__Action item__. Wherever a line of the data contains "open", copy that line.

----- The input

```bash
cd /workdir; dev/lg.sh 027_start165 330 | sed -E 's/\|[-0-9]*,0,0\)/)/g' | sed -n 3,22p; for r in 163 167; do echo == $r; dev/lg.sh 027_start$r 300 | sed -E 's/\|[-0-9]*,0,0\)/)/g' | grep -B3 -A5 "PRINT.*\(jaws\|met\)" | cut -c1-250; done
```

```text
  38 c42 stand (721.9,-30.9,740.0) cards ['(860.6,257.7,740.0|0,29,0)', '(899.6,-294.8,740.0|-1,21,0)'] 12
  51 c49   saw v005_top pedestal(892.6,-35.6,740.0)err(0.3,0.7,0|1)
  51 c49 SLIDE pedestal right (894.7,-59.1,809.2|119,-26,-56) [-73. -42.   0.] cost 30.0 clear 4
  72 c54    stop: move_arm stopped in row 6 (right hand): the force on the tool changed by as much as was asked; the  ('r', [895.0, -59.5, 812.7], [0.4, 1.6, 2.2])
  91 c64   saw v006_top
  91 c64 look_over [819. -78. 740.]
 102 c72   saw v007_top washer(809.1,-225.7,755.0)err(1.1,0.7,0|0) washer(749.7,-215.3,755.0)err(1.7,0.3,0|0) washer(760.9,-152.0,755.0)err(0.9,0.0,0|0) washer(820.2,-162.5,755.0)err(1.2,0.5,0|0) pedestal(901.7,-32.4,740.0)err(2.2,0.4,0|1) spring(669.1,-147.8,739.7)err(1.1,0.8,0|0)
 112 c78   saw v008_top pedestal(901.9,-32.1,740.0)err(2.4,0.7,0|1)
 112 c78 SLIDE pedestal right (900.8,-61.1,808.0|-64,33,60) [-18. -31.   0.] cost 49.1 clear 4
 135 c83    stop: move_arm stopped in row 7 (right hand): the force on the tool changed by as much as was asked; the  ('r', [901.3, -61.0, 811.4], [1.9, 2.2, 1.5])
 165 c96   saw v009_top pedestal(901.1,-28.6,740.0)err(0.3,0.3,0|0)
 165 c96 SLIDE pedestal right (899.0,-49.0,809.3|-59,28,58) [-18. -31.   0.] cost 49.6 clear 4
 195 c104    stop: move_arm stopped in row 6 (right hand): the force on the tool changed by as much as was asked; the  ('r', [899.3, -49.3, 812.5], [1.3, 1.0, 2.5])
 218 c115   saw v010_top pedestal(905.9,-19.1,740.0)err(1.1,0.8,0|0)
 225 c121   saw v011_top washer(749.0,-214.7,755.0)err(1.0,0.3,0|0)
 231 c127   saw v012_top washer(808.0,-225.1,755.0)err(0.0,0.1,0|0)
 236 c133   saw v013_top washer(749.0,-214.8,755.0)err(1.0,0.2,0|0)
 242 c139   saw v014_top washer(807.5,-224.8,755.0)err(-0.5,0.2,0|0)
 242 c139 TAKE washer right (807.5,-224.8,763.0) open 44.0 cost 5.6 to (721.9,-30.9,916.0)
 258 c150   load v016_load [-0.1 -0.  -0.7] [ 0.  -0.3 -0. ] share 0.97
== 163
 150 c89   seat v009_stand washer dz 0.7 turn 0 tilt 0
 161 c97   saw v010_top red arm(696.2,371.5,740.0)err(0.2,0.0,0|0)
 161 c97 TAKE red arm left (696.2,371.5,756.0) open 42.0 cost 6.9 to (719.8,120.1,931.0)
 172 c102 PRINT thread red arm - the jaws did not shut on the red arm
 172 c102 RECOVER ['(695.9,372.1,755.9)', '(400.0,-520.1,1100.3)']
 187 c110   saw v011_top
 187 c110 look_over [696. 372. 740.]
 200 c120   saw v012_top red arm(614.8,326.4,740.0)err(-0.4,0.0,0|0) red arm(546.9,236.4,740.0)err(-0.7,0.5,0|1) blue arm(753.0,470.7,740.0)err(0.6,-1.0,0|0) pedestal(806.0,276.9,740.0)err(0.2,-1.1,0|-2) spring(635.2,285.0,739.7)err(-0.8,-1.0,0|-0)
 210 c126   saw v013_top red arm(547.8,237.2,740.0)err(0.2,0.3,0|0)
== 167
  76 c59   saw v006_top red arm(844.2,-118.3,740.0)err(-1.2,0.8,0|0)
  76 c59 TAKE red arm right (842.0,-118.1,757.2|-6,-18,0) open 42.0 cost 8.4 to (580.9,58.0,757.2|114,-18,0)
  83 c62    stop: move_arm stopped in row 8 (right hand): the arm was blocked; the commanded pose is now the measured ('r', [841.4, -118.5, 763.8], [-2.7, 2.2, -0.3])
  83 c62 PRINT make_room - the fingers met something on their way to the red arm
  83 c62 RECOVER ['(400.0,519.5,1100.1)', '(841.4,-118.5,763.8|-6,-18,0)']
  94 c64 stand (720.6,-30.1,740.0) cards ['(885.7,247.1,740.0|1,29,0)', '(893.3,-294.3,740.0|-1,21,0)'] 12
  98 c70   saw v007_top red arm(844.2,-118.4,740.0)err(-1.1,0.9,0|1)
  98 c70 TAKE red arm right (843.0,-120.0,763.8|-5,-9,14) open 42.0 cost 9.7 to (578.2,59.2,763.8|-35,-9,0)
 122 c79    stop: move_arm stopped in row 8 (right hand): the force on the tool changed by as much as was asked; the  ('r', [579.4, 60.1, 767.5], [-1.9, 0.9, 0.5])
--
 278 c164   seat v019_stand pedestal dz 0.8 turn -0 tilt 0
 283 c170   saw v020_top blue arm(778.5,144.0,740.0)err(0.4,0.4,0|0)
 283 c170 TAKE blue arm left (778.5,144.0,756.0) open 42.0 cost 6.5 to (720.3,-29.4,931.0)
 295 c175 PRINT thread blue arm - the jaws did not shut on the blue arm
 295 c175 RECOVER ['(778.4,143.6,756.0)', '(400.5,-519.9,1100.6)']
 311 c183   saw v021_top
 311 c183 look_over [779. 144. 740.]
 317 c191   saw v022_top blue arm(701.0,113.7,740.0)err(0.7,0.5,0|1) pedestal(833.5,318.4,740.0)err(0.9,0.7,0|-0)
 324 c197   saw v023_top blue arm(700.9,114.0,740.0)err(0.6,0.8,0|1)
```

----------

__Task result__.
 242 c139 TAKE washer right (807.5,-224.8,763.0) open 44.0 cost 5.6 to (721.9,-30.9,916.0)
 161 c97 TAKE red arm left (696.2,371.5,756.0) open 42.0 cost 6.9 to (719.8,120.1,931.0)
  76 c59 TAKE red arm right (842.0,-118.1,757.2|-6,-18,0) open 42.0 cost 8.4 to (580.9,58.0,757.2|114,-18,0)
  98 c70 TAKE red arm right (843.0,-120.0,763.8|-5,-9,14) open 42.0 cost 9.7 to (578.2,59.2,763.8|-35,-9,0)
 283 c170 TAKE blue arm left (778.5,144.0,756.0) open 42.0 cost 6.5 to (720.3,-29.4,931.0)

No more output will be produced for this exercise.